Fraksi-fraksi di DPR menginginkan adanya "pagar" dalam penjelasan di RUU KUHP agar tidak menjadi pasal karet.
Jakarta (ANTARA) - Majelis Ormas Islam (MOI) menyebutkan bahwa masyarakat semestinya bisa melaporkan perbuatan zina yang dinyatakan sebagai perbuatan pidana dalam RUU KUHP, selain orang tua, anak, suami, dan istrinya.
"Perbuatan perzinaan dan perbuatan cabul yang diketahui masyarakat, dapat dilaporkan oleh masyarakat dan atau Ketua RT/RW," kata Wakil Ketua Presidium MOI Ir Nazar Haris, MBA, di Jakarta, Selasa.
Pernyataan itu tertuang dalam poin ketiga dari enam poin pernyataan sikap dari MOI menyikapi pembahasan RUU Kitab Undang-undang Hukum Pidana (KUHP) yang dilakukan DPR.
Poin pertama, perbuatan cabul antara manusia yang berlawanan maupun sesama jenis adalah tindakan pidana.
Meskipun dilakukan tidak di depan umum (ruang tertutup), tidak secara paksa, tidak dengan kekerasan, atau ancaman kekerasan, dan meskipun korban melakukannya dengan sukarela.
Kedua, bahwa perilaku memasukkan alat kelamin ke dalam anus atau mulut kepada orang lain, atau sebaliknya adalah tindakan pidana, meskipun tanpa kekerasan dan tanpa ancaman Kekerasan.
Kemudian, keempat bahwa kegiatan pelacuran dan bentuk kekerasan seksual lainnya, tetap masuk dalam tindak pidana, meskipun tidak dilakukan dengan paksaan.
Kelima, negara harus membangun lembaga rehabilitasi terhadap penderita penyakit kelainan jiwa seperti lesbian, gay, biseksual, dan transgender (LGBT) sehingga dapat kembali normal dan produktif bagi bangsa dan negara.
"Keenam, negara harus menjaga umat Islam dari pengaruh aliran-aliran sesat sesuai keputusan MUI Pusat," kata Nazar.
Ketua Presidium MOI H Mohammad Siddik mengatakan akan menyampaikan masukan tersebut kepada DPR maupun lembaga di luar DPR.
"Kita melihat ada kejanggalan, telihat seperti menyegerakan, tiba-tiba.

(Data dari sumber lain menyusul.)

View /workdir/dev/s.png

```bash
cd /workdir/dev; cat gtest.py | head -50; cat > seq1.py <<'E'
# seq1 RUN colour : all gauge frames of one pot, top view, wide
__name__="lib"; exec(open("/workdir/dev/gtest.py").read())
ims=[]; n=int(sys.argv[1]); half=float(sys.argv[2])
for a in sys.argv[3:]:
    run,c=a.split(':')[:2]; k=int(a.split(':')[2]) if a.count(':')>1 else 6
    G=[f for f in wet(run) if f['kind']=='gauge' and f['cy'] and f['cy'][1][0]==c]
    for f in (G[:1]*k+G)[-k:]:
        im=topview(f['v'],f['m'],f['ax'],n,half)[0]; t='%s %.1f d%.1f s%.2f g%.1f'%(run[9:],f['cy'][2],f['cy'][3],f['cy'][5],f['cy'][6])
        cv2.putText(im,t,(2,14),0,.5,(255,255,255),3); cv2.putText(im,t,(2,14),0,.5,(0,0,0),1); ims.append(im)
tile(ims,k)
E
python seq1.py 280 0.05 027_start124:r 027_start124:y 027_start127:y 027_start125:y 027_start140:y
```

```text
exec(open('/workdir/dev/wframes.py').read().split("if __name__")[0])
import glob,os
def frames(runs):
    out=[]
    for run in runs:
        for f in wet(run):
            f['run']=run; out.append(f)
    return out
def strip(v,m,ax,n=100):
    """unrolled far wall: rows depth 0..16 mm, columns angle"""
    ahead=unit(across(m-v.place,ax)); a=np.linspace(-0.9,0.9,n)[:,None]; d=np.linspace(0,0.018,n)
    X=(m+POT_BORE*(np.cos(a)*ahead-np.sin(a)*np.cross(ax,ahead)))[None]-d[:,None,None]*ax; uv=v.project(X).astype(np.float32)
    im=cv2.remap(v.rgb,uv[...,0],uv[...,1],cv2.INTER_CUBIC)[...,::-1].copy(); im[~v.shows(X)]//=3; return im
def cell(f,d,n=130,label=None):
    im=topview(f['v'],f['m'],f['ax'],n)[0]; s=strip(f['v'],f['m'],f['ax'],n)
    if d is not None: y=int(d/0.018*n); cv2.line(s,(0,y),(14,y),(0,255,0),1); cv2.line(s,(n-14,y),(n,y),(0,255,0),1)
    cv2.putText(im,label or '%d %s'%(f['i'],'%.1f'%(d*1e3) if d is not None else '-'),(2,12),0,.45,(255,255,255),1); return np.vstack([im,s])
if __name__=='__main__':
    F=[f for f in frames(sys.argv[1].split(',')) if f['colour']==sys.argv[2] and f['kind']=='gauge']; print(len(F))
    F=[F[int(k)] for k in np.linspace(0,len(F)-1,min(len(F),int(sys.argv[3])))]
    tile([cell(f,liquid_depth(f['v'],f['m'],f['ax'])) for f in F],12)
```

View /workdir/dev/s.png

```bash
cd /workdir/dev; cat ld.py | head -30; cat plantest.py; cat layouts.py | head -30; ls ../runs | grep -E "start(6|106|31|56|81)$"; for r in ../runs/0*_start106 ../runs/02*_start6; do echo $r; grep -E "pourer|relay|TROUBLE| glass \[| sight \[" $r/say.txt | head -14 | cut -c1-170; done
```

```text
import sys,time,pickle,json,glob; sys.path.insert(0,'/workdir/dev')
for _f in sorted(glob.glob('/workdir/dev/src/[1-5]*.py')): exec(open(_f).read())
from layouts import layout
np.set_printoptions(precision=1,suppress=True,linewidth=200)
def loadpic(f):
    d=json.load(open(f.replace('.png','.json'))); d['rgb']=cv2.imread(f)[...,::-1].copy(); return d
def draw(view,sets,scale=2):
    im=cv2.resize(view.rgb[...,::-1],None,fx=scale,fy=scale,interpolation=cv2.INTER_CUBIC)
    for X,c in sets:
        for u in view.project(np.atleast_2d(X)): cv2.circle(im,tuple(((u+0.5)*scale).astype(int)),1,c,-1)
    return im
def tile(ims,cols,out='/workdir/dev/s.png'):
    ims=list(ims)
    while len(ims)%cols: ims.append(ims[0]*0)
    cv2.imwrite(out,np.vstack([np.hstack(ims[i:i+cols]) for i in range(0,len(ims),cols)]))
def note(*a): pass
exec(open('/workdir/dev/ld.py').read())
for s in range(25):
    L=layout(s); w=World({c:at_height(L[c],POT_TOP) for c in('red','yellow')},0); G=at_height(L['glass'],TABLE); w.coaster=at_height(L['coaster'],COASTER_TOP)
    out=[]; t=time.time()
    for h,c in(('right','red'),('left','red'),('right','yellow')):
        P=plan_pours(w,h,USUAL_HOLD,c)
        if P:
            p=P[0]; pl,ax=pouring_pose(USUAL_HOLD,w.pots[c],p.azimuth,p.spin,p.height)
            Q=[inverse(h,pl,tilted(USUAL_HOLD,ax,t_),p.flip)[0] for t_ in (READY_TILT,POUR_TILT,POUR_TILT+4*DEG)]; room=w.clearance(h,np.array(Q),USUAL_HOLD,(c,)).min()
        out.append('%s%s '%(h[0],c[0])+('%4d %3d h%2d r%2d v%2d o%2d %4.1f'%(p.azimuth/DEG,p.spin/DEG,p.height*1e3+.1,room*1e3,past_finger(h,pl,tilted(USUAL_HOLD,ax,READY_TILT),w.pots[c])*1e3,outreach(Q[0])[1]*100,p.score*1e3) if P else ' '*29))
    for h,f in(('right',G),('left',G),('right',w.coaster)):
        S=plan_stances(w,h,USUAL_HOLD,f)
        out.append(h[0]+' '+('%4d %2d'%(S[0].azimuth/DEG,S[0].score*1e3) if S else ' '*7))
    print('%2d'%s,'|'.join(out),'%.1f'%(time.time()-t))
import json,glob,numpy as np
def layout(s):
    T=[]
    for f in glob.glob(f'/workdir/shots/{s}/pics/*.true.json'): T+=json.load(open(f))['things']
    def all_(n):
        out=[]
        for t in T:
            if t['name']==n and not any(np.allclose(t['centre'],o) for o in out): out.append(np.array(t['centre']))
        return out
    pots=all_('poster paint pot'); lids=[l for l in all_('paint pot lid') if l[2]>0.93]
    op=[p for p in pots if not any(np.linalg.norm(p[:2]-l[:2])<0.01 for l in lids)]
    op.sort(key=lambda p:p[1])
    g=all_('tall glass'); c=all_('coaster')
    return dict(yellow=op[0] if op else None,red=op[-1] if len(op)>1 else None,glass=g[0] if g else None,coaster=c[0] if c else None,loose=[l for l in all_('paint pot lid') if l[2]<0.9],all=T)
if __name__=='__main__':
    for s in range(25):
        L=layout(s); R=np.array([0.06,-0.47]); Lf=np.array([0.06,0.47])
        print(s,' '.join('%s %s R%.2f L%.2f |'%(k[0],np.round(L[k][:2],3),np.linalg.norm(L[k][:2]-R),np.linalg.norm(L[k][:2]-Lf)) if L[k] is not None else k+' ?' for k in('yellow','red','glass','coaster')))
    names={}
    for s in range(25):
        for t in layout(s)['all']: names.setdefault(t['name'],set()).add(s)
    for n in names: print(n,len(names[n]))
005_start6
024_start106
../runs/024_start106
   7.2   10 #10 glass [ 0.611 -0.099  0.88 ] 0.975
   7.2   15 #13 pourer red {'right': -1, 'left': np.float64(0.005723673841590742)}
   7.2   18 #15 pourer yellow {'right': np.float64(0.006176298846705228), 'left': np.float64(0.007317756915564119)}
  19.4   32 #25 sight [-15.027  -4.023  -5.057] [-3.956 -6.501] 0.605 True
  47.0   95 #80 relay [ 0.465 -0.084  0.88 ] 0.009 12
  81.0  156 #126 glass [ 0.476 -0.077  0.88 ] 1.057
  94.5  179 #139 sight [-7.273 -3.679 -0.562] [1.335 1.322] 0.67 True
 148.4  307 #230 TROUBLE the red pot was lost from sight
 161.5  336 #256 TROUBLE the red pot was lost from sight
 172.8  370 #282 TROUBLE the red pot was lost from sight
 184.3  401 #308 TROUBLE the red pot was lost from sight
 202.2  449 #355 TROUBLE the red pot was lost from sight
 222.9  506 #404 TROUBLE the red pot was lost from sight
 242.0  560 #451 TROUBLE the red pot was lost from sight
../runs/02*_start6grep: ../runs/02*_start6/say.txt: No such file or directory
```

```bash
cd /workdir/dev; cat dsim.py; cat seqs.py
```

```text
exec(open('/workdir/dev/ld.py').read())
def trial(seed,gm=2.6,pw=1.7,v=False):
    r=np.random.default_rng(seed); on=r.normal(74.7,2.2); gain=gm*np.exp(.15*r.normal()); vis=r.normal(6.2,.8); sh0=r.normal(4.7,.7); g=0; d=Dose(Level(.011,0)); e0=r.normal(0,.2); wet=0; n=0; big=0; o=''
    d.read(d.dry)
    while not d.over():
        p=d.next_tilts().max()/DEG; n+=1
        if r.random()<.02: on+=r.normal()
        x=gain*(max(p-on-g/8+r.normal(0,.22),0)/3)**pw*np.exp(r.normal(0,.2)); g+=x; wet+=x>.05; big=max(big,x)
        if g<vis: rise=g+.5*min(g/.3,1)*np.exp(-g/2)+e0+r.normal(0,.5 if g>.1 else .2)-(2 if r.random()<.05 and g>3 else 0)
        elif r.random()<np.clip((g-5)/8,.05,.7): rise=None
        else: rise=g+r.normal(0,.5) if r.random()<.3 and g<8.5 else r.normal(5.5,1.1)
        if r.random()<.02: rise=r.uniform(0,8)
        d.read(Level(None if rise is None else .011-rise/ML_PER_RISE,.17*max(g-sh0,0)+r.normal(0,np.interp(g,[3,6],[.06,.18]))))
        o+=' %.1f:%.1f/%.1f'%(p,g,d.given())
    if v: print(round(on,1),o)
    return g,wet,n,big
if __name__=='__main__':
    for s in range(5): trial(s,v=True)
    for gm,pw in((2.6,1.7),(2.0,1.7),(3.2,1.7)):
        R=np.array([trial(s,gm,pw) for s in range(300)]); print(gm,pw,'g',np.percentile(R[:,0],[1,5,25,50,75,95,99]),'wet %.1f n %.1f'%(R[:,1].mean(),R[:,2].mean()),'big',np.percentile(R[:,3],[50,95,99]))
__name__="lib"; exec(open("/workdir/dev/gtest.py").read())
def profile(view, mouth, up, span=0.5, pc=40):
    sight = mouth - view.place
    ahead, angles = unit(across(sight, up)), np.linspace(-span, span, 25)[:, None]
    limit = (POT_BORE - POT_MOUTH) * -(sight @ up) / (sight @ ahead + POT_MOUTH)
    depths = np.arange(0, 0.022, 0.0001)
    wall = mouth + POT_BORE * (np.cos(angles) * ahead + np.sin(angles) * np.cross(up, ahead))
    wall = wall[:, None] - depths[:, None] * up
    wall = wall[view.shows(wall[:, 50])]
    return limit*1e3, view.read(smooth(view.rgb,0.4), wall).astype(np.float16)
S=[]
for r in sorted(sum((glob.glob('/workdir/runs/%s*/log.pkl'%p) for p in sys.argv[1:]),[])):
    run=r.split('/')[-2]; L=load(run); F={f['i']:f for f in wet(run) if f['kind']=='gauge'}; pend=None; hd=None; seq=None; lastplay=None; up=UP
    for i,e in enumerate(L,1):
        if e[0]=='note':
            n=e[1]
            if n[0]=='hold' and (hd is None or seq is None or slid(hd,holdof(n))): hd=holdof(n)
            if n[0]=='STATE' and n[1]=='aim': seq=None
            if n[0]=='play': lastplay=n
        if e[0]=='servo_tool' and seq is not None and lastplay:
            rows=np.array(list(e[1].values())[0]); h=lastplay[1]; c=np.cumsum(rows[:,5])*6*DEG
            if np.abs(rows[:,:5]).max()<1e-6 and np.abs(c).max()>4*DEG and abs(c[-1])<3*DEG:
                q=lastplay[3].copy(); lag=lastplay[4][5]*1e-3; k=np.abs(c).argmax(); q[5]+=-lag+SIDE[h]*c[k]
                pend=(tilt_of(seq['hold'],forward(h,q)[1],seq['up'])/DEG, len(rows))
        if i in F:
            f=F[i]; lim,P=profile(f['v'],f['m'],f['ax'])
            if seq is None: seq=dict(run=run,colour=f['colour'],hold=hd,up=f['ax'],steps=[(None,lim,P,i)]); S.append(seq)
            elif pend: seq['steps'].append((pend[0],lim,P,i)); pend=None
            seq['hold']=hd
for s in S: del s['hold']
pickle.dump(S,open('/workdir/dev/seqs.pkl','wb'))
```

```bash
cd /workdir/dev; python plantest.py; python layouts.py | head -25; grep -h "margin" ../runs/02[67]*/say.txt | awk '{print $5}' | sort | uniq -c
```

Padahal, UU sebenarnya memerlukan waktu (pembahasan) lebih banyak agar tidak menimbulkan keraguan," katanya.
Presidium MOI diisi sejumlah ormas, yakni Persatuan Umat Islam (PUI), Mathla’ul Anwar (MA), Dewan Dakwah Islamiyah Indonesia (DDII), Persatuan Islam (Persis), Ikatan Da’i Indonesia (Ikadi).
Kemudian, Hidayatullah, Al-Ittihadiyah, Al-Jam’iyatul Washliyah, Syarikat Islam, Al Irsyad Al Islamiyah, Wahdah Islamiyah, dan Badan Kerjasama Pondok Pesantren se-Indonesia (BKsPPI).
Sebelumnya, Panitia Khusus (Pansus) RUU KUHP telah menyelesaikan pembahasan dan perumusan RUU tersebut, dan tinggal menyempurnakan penjelasan beberapa pasal di dalamnya, Senin (16/9).
Baca juga: DPR selesaikan pembahasan RUU KUHP
Baca juga: PSI tolak pengesahan revisi KUHP
Baca juga: DPR didesak tunda pengesahan Rancangan KUHP
Anggota Pansus RUU KUHP Arsul Sani mengatakan ada beberapa pasal sebagai bentuk sebuah politik hukum, fraksi-fraksi di DPR menginginkan adanya "pagar" dalam penjelasan di RUU KUHP agar tidak menjadi pasal karet.
Arsul mencontohkan pasal-pasal terkait delik kesusilaan, perzinaan, kumpul kebo, dan perbuatan cabul termasuk yang melibatkan sesama jenis.
"Ini kita beri batasan, misalnya terkait perzinaan, kumpul kebo dan hidup bersama, disepakati merupakan delik aduan. Namun yang mengadu diperluas, kalau KUHP saat ini yang bisa mengadukan hanya suami atau istri, namun saat ini diperluas menjadi orang tua dan anaknya," ujarnya.
Tahapan selanjutnya, kata dia, tenaga ahli DPR dan ahli bahasa sedang memperbaiki hal-hal yang sifatnya redaksional, setelah itu nanti diambil dalam keputusan tingkat I di Komisi III DPR dan pleno Komisi III DPR.